At the chromosomal level, most people have either XX or XY sex chromosomes, but some are born with other patterns. Turner syndrome involves a single X chromosome (45,X), and Klinefelter syndrome involves an extra X (47,XXY). Mosaic patterns, where some cells have one chromosome set and other cells have another, also occur.

A single gene can also redirect development in unexpected ways. The SRY gene, normally found on the Y chromosome, is the primary trigger for male-typical development. It signals the body to form testes and suppress the formation of a uterus. When this gene is missing or nonfunctional in someone with XY chromosomes, they develop female-typical anatomy despite their chromosome pattern. This is known as Swyer syndrome, and SRY variants account for about 15 percent of cases. The reverse happens too: if a piece of the Y chromosome carrying SRY accidentally attaches to an X chromosome during sperm formation, an XX individual can develop testes and male characteristics.

Hormonal variations add another layer. Congenital adrenal hyperplasia (CAH) is one of the more common conditions, where an XX individual is exposed to higher-than-typical levels of androgens in the womb, leading to masculinized external anatomy at birth despite having ovaries and a uterus internally. Other variations involve the body’s ability to produce or respond to specific hormones at various stages of development.

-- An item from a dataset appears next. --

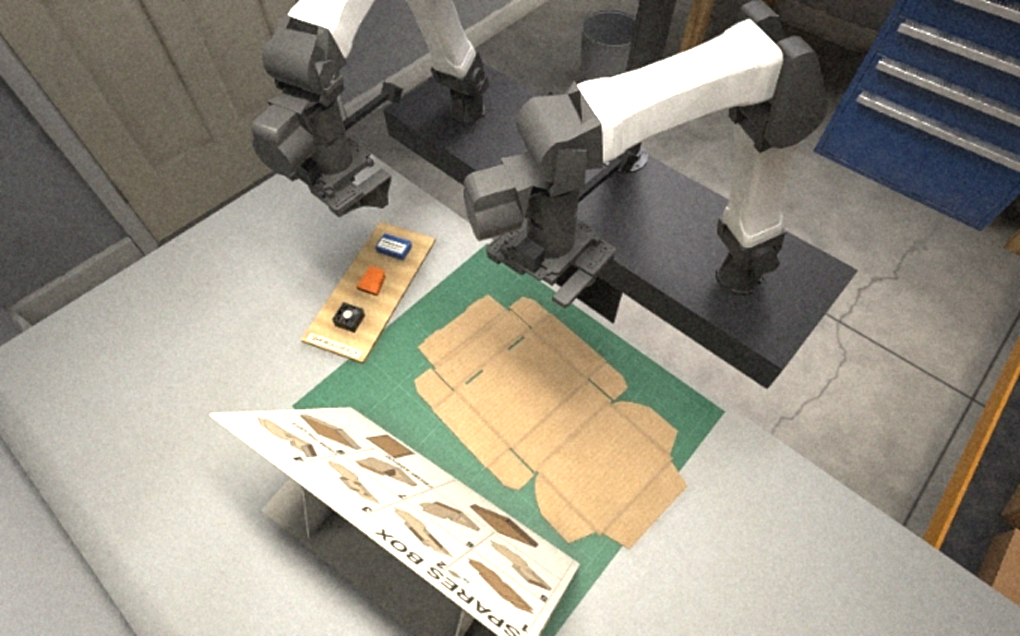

Experts estimate that up to 1.7 percent of people are born with some form of intersex trait, though many of these variations are subtle enough that they may not be noticed at birth or ever.

Rights and Medical Care

The care of intersex individuals, particularly children, has become one of the more charged topics in medicine. Historically, doctors performed surgeries on infants to make ambiguous genitalia conform to a clearly male or female appearance, often without waiting for the child to be old enough to participate in the decision. Multiple United Nations bodies and international human rights institutions have called these early, cosmetic procedures harmful, framing them as violations of bodily integrity and the right to informed consent.

Current clinical guidelines emphasize individualized, team-based care that includes endocrinologists, geneticists, urologists, psychologists, and the family. The 2020 European-American consensus stresses that blanket policies, whether banning all surgery or mandating it, fail individual patients. The guiding principle is that children should be involved in decisions to the greatest extent possible and that irreversible procedures should generally wait until the person can give informed consent, unless there is a clear medical necessity.

Several countries and international bodies have moved toward legal protections specifically recognizing intersex status, and some now offer a third gender marker on official documents. The broader push from human rights organizations is to remove the automatic classification of all sex variations as disorders, reducing stigma while preserving access to medical care when it’s genuinely needed and freely chosen.